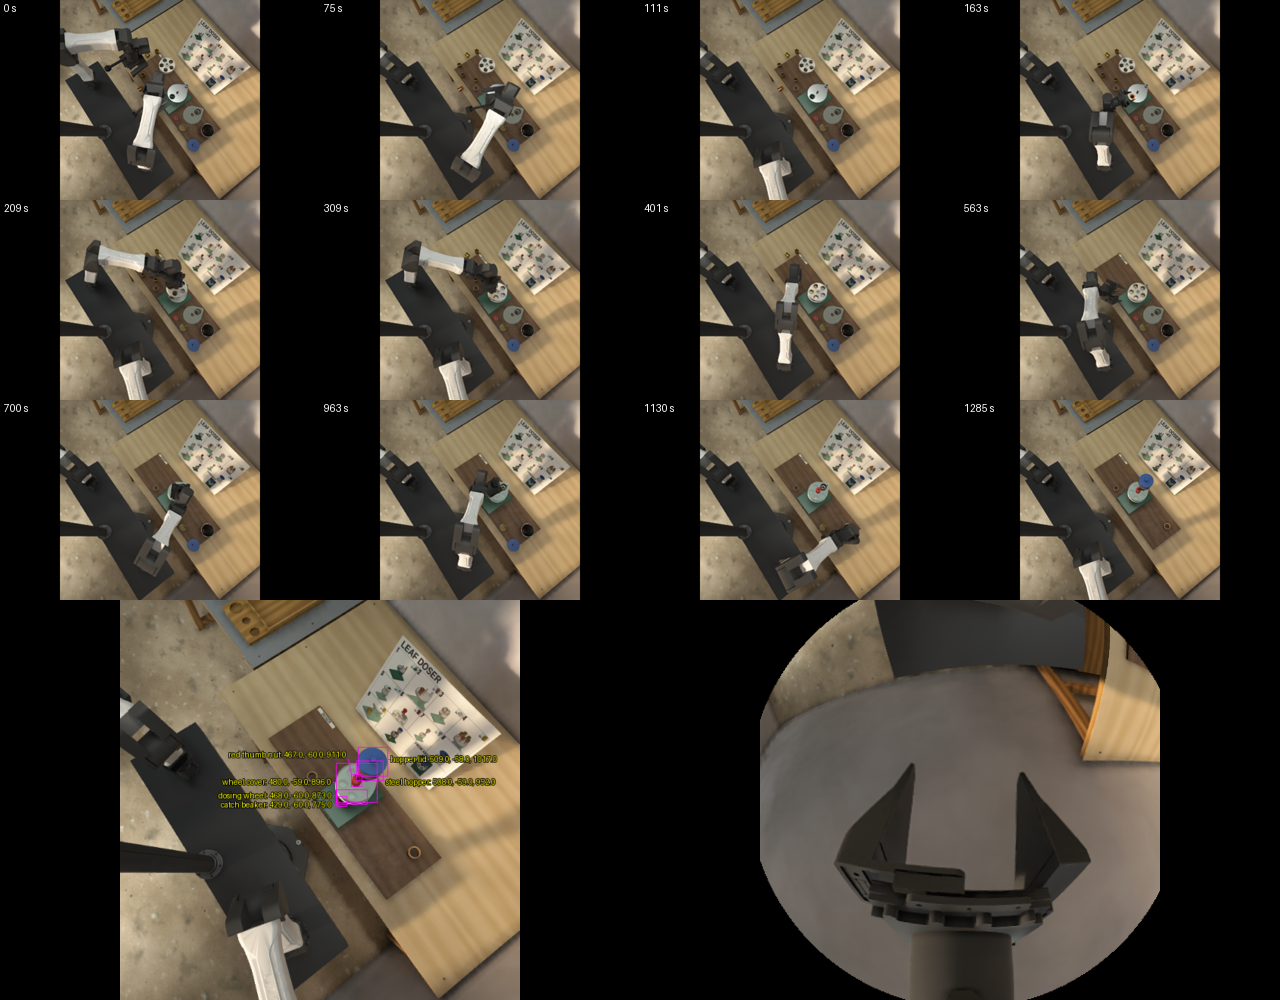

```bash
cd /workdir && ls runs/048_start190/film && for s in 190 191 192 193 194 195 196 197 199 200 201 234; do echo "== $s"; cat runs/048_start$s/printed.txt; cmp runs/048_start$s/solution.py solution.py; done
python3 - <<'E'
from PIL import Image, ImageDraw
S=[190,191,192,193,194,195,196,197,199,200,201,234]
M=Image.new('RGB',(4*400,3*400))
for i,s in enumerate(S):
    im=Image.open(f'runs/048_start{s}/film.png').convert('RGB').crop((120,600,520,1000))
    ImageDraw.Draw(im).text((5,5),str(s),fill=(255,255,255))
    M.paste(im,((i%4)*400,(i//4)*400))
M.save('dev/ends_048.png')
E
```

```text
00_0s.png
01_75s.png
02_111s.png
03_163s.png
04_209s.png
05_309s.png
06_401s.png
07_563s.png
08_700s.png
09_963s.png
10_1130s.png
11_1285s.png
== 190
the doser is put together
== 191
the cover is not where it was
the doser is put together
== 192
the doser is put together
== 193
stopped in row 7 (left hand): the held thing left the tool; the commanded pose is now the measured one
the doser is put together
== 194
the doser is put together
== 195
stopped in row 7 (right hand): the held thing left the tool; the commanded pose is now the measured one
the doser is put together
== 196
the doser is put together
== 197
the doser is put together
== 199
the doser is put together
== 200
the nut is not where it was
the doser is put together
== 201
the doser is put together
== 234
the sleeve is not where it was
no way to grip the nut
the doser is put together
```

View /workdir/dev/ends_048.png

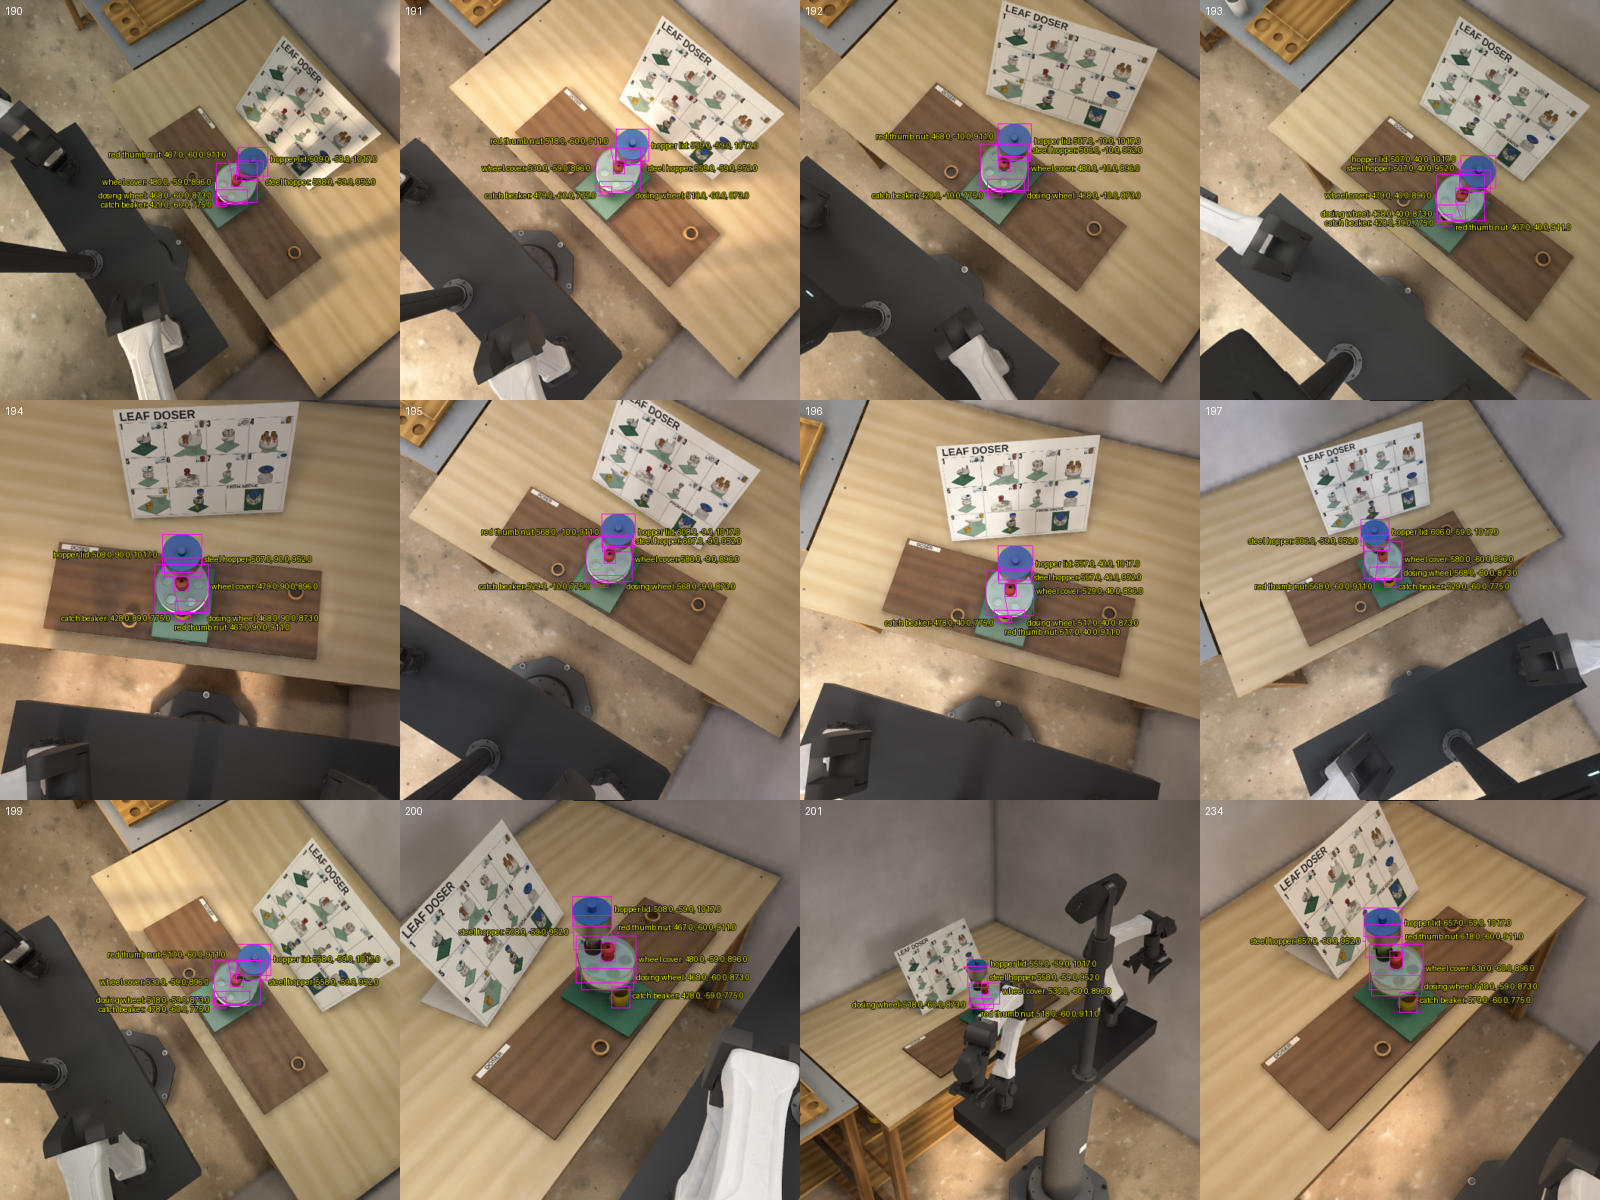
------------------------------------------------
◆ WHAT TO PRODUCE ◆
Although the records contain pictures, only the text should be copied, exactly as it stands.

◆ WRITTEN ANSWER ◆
```bash
cd /workdir && ls runs/048_start190/film && for s in 190 191 192 193 194 195 196 197 199 200 201 234; do echo "== $s"; cat runs/048_start$s/printed.txt; cmp runs/048_start$s/solution.py solution.py; done
python3 - <<'E'
from PIL import Image, ImageDraw
S=[190,191,192,193,194,195,196,197,199,200,201,234]
M=Image.new('RGB',(4*400,3*400))
for i,s in enumerate(S):
    im=Image.open(f'runs/048_start{s}/film.png').convert('RGB').crop((120,600,520,1000))
    ImageDraw.Draw(im).text((5,5),str(s),fill=(255,255,255))
    M.paste(im,((i%4)*400,(i//4)*400))
M.save('dev/ends_048.png')
E
```

```text
00_0s.png
01_75s.png
02_111s.png
03_163s.png
04_209s.png
05_309s.png
06_401s.png
07_563s.png
08_700s.png
09_963s.png
10_1130s.png
11_1285s.png
== 190
the doser is put together
== 191
the cover is not where it was
the doser is put together
== 192
the doser is put together
== 193
stopped in row 7 (left hand): the held thing left the tool; the commanded pose is now the measured one
the doser is put together
== 194
the doser is put together
== 195
stopped in row 7 (right hand): the held thing left the tool; the commanded pose is now the measured one
the doser is put together
== 196
the doser is put together
== 197
the doser is put together
== 199
the doser is put together
== 200
the nut is not where it was
the doser is put together
== 201
the doser is put together
== 234
the sleeve is not where it was
no way to grip the nut
the doser is put together
```

View /workdir/dev/ends_048.png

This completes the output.